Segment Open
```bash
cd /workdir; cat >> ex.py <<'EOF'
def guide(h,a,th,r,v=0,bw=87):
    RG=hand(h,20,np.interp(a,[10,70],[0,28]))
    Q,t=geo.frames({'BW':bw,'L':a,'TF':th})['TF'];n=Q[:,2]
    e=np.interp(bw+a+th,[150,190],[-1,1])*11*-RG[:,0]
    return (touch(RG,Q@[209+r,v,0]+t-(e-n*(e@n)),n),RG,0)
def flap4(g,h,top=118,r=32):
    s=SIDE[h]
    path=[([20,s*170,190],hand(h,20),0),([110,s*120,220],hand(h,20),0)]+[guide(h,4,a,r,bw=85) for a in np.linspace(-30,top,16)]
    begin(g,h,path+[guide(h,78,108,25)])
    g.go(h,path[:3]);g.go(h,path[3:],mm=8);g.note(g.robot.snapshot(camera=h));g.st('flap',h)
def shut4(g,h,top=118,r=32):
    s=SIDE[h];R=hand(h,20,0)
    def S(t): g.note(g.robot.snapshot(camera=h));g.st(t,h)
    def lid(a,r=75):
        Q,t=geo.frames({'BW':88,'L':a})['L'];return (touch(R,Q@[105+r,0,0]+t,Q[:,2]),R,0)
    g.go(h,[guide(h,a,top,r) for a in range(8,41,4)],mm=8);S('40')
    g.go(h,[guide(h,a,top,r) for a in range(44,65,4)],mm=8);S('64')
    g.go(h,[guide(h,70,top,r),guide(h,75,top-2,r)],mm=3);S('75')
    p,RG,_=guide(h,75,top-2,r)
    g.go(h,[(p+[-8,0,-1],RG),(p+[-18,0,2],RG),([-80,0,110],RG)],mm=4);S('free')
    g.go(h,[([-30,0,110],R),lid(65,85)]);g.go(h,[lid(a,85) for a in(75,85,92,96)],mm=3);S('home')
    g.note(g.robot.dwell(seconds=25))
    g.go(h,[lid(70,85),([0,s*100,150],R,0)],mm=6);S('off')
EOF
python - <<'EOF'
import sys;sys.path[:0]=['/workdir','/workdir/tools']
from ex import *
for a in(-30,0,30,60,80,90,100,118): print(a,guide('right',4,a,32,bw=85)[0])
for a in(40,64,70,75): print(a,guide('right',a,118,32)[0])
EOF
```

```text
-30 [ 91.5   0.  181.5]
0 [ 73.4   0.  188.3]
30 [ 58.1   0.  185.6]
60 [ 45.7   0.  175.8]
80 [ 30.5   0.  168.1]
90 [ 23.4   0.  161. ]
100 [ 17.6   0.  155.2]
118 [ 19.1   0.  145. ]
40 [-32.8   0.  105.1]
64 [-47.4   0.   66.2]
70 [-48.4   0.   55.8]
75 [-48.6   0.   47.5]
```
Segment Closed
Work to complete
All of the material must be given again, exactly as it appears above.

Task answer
```bash
cd /workdir; cat >> ex.py <<'EOF'
def guide(h,a,th,r,v=0,bw=87):
    RG=hand(h,20,np.interp(a,[10,70],[0,28]))
    Q,t=geo.frames({'BW':bw,'L':a,'TF':th})['TF'];n=Q[:,2]
    e=np.interp(bw+a+th,[150,190],[-1,1])*11*-RG[:,0]
    return (touch(RG,Q@[209+r,v,0]+t-(e-n*(e@n)),n),RG,0)
def flap4(g,h,top=118,r=32):
    s=SIDE[h]
    path=[([20,s*170,190],hand(h,20),0),([110,s*120,220],hand(h,20),0)]+[guide(h,4,a,r,bw=85) for a in np.linspace(-30,top,16)]
    begin(g,h,path+[guide(h,78,108,25)])
    g.go(h,path[:3]);g.go(h,path[3:],mm=8);g.note(g.robot.snapshot(camera=h));g.st('flap',h)
def shut4(g,h,top=118,r=32):
    s=SIDE[h];R=hand(h,20,0)
    def S(t): g.note(g.robot.snapshot(camera=h));g.st(t,h)
    def lid(a,r=75):
        Q,t=geo.frames({'BW':88,'L':a})['L'];return (touch(R,Q@[105+r,0,0]+t,Q[:,2]),R,0)
    g.go(h,[guide(h,a,top,r) for a in range(8,41,4)],mm=8);S('40')
    g.go(h,[guide(h,a,top,r) for a in range(44,65,4)],mm=8);S('64')
    g.go(h,[guide(h,70,top,r),guide(h,75,top-2,r)],mm=3);S('75')
    p,RG,_=guide(h,75,top-2,r)
    g.go(h,[(p+[-8,0,-1],RG),(p+[-18,0,2],RG),([-80,0,110],RG)],mm=4);S('free')
    g.go(h,[([-30,0,110],R),lid(65,85)]);g.go(h,[lid(a,85) for a in(75,85,92,96)],mm=3);S('home')
    g.note(g.robot.dwell(seconds=25))
    g.go(h,[lid(70,85),([0,s*100,150],R,0)],mm=6);S('off')
EOF
python - <<'EOF'
import sys;sys.path[:0]=['/workdir','/workdir/tools']
from ex import *
for a in(-30,0,30,60,80,90,100,118): print(a,guide('right',4,a,32,bw=85)[0])
for a in(40,64,70,75): print(a,guide('right',a,118,32)[0])
EOF
```

```text
-30 [ 91.5   0.  181.5]
0 [ 73.4   0.  188.3]
30 [ 58.1   0.  185.6]
60 [ 45.7   0.  175.8]
80 [ 30.5   0.  168.1]
90 [ 23.4   0.  161. ]
100 [ 17.6   0.  155.2]
118 [ 19.1   0.  145. ]
40 [-32.8   0.  105.1]
64 [-47.4   0.   66.2]
70 [-48.4   0.   55.8]
75 [-48.6   0.   47.5]
```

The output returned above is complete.